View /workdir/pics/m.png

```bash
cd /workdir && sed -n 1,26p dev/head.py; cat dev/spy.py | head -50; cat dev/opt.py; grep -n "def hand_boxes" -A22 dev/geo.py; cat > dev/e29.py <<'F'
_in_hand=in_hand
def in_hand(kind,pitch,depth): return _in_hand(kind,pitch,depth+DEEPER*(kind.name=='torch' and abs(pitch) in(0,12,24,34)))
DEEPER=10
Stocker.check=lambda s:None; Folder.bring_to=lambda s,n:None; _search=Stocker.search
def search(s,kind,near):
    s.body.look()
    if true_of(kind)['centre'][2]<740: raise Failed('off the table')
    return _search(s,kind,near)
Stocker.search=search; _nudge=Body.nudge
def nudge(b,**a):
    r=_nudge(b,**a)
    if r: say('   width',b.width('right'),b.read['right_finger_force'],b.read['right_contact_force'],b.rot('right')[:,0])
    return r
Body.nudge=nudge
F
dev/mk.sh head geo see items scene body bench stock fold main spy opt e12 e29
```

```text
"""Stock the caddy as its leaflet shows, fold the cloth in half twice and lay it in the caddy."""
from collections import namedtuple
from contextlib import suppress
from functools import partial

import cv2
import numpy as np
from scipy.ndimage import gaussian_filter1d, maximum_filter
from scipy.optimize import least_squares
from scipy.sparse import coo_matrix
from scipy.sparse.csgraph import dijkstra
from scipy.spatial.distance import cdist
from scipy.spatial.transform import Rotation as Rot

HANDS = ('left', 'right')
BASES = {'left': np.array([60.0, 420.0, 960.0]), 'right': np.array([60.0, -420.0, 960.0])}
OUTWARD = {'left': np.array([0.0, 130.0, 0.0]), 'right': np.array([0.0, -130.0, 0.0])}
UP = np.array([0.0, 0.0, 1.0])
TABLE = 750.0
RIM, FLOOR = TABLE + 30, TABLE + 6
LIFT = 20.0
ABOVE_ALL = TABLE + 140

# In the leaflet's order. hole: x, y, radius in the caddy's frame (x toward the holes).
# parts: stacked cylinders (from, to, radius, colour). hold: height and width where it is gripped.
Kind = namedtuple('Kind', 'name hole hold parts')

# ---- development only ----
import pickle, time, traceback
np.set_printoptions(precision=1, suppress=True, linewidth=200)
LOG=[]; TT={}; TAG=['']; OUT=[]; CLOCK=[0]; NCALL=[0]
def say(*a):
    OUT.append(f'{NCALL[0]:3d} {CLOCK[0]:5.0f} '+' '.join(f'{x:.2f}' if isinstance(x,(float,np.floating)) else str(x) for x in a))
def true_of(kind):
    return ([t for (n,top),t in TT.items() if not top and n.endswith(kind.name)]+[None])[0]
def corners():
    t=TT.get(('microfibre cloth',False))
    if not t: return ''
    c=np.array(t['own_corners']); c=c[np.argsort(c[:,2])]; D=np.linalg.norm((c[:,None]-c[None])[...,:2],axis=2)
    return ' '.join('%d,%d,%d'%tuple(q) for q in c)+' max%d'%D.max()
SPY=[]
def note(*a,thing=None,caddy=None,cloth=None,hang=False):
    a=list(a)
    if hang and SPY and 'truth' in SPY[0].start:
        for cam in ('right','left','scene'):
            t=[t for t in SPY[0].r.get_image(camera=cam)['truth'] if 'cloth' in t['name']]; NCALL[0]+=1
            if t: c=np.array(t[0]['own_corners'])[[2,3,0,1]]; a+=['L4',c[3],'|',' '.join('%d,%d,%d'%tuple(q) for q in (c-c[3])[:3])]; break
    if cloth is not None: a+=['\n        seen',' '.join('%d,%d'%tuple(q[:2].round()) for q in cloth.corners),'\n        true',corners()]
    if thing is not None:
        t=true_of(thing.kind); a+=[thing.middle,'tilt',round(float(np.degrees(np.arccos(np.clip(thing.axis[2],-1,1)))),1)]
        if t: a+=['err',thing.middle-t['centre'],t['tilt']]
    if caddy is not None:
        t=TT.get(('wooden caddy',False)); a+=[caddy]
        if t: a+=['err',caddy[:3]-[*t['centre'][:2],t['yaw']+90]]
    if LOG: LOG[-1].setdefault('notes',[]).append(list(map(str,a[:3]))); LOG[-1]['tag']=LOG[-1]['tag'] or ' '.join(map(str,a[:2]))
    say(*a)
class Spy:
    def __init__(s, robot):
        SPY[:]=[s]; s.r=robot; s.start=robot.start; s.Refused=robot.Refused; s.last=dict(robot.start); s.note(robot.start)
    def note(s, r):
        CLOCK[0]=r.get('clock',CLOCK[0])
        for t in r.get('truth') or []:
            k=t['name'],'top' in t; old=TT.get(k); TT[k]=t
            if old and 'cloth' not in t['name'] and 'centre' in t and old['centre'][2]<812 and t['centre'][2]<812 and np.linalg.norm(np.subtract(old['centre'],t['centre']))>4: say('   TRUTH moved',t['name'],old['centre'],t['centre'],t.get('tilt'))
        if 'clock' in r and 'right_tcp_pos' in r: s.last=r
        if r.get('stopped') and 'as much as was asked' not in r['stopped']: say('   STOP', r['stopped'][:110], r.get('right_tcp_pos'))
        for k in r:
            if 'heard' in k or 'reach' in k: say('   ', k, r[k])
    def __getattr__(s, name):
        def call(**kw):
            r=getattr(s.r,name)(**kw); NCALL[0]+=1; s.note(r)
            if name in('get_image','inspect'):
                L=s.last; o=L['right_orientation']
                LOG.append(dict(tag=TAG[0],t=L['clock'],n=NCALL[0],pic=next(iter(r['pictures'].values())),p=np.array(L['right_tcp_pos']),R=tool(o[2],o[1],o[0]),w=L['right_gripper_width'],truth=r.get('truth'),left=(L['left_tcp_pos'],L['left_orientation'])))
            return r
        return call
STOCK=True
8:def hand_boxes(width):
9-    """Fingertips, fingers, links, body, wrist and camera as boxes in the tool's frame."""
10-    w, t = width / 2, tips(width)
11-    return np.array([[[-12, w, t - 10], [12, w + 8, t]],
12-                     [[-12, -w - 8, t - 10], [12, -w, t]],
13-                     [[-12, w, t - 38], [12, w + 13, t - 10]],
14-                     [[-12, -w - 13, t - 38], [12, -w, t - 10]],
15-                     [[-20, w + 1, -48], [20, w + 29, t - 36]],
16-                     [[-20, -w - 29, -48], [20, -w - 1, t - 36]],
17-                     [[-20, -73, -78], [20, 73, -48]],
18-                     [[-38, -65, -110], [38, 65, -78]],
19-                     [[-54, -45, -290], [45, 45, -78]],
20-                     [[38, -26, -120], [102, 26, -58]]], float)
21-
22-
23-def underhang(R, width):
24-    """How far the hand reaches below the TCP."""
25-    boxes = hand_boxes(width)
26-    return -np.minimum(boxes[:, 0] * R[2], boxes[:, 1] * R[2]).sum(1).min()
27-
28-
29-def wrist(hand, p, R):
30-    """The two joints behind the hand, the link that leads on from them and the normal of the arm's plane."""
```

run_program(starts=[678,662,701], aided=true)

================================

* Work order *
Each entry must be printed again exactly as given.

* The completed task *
View /workdir/pics/m.png

```bash
cd /workdir && sed -n 1,26p dev/head.py; cat dev/spy.py | head -50; cat dev/opt.py; grep -n "def hand_boxes" -A22 dev/geo.py; cat > dev/e29.py <<'F'
_in_hand=in_hand
def in_hand(kind,pitch,depth): return _in_hand(kind,pitch,depth+DEEPER*(kind.name=='torch' and abs(pitch) in(0,12,24,34)))
DEEPER=10
Stocker.check=lambda s:None; Folder.bring_to=lambda s,n:None; _search=Stocker.search
def search(s,kind,near):
    s.body.look()
    if true_of(kind)['centre'][2]<740: raise Failed('off the table')
    return _search(s,kind,near)
Stocker.search=search; _nudge=Body.nudge
def nudge(b,**a):
    r=_nudge(b,**a)
    if r: say('   width',b.width('right'),b.read['right_finger_force'],b.read['right_contact_force'],b.rot('right')[:,0])
    return r
Body.nudge=nudge
F
dev/mk.sh head geo see items scene body bench stock fold main spy opt e12 e29
```

```text
"""Stock the caddy as its leaflet shows, fold the cloth in half twice and lay it in the caddy."""
from collections import namedtuple
from contextlib import suppress
from functools import partial

import cv2
import numpy as np
from scipy.ndimage import gaussian_filter1d, maximum_filter
from scipy.optimize import least_squares
from scipy.sparse import coo_matrix
from scipy.sparse.csgraph import dijkstra
from scipy.spatial.distance import cdist
from scipy.spatial.transform import Rotation as Rot

HANDS = ('left', 'right')
BASES = {'left': np.array([60.0, 420.0, 960.0]), 'right': np.array([60.0, -420.0, 960.0])}
OUTWARD = {'left': np.array([0.0, 130.0, 0.0]), 'right': np.array([0.0, -130.0, 0.0])}
UP = np.array([0.0, 0.0, 1.0])
TABLE = 750.0
RIM, FLOOR = TABLE + 30, TABLE + 6
LIFT = 20.0
ABOVE_ALL = TABLE + 140

# In the leaflet's order. hole: x, y, radius in the caddy's frame (x toward the holes).
# parts: stacked cylinders (from, to, radius, colour). hold: height and width where it is gripped.
Kind = namedtuple('Kind', 'name hole hold parts')

# ---- development only ----
import pickle, time, traceback
np.set_printoptions(precision=1, suppress=True, linewidth=200)
LOG=[]; TT={}; TAG=['']; OUT=[]; CLOCK=[0]; NCALL=[0]
def say(*a):
    OUT.append(f'{NCALL[0]:3d} {CLOCK[0]:5.0f} '+' '.join(f'{x:.2f}' if isinstance(x,(float,np.floating)) else str(x) for x in a))
def true_of(kind):
    return ([t for (n,top),t in TT.items() if not top and n.endswith(kind.name)]+[None])[0]
def corners():
    t=TT.get(('microfibre cloth',False))
    if not t: return ''
    c=np.array(t['own_corners']); c=c[np.argsort(c[:,2])]; D=np.linalg.norm((c[:,None]-c[None])[...,:2],axis=2)
    return ' '.join('%d,%d,%d'%tuple(q) for q in c)+' max%d'%D.max()
SPY=[]
def note(*a,thing=None,caddy=None,cloth=None,hang=False):
    a=list(a)
    if hang and SPY and 'truth' in SPY[0].start:
        for cam in ('right','left','scene'):
            t=[t for t in SPY[0].r.get_image(camera=cam)['truth'] if 'cloth' in t['name']]; NCALL[0]+=1
            if t: c=np.array(t[0]['own_corners'])[[2,3,0,1]]; a+=['L4',c[3],'|',' '.join('%d,%d,%d'%tuple(q) for q in (c-c[3])[:3])]; break
    if cloth is not None: a+=['\n        seen',' '.join('%d,%d'%tuple(q[:2].round()) for q in cloth.corners),'\n        true',corners()]
    if thing is not None:
        t=true_of(thing.kind); a+=[thing.middle,'tilt',round(float(np.degrees(np.arccos(np.clip(thing.axis[2],-1,1)))),1)]
        if t: a+=['err',thing.middle-t['centre'],t['tilt']]
    if caddy is not None:
        t=TT.get(('wooden caddy',False)); a+=[caddy]
        if t: a+=['err',caddy[:3]-[*t['centre'][:2],t['yaw']+90]]
    if LOG: LOG[-1].setdefault('notes',[]).append(list(map(str,a[:3]))); LOG[-1]['tag']=LOG[-1]['tag'] or ' '.join(map(str,a[:2]))
    say(*a)
class Spy:
    def __init__(s, robot):
        SPY[:]=[s]; s.r=robot; s.start=robot.start; s.Refused=robot.Refused; s.last=dict(robot.start); s.note(robot.start)
    def note(s, r):
        CLOCK[0]=r.get('clock',CLOCK[0])
        for t in r.get('truth') or []:
            k=t['name'],'top' in t; old=TT.get(k); TT[k]=t
            if old and 'cloth' not in t['name'] and 'centre' in t and old['centre'][2]<812 and t['centre'][2]<812 and np.linalg.norm(np.subtract(old['centre'],t['centre']))>4: say('   TRUTH moved',t['name'],old['centre'],t['centre'],t.get('tilt'))
        if 'clock' in r and 'right_tcp_pos' in r: s.last=r
        if r.get('stopped') and 'as much as was asked' not in r['stopped']: say('   STOP', r['stopped'][:110], r.get('right_tcp_pos'))
        for k in r:
            if 'heard' in k or 'reach' in k: say('   ', k, r[k])
    def __getattr__(s, name):
        def call(**kw):
            r=getattr(s.r,name)(**kw); NCALL[0]+=1; s.note(r)
            if name in('get_image','inspect'):
                L=s.last; o=L['right_orientation']
                LOG.append(dict(tag=TAG[0],t=L['clock'],n=NCALL[0],pic=next(iter(r['pictures'].values())),p=np.array(L['right_tcp_pos']),R=tool(o[2],o[1],o[0]),w=L['right_gripper_width'],truth=r.get('truth'),left=(L['left_tcp_pos'],L['left_orientation'])))
            return r
        return call
STOCK=True
8:def hand_boxes(width):
9-    """Fingertips, fingers, links, body, wrist and camera as boxes in the tool's frame."""
10-    w, t = width / 2, tips(width)
11-    return np.array([[[-12, w, t - 10], [12, w + 8, t]],
12-                     [[-12, -w - 8, t - 10], [12, -w, t]],
13-                     [[-12, w, t - 38], [12, w + 13, t - 10]],
14-                     [[-12, -w - 13, t - 38], [12, -w, t - 10]],
15-                     [[-20, w + 1, -48], [20, w + 29, t - 36]],
16-                     [[-20, -w - 29, -48], [20, -w - 1, t - 36]],
17-                     [[-20, -73, -78], [20, 73, -48]],
18-                     [[-38, -65, -110], [38, 65, -78]],
19-                     [[-54, -45, -290], [45, 45, -78]],
20-                     [[38, -26, -120], [102, 26, -58]]], float)
21-
22-
23-def underhang(R, width):
24-    """How far the hand reaches below the TCP."""
25-    boxes = hand_boxes(width)
26-    return -np.minimum(boxes[:, 0] * R[2], boxes[:, 1] * R[2]).sum(1).min()
27-
28-
29-def wrist(hand, p, R):
30-    """The two joints behind the hand, the link that leads on from them and the normal of the arm's plane."""
```

run_program(starts=[678,662,701], aided=true)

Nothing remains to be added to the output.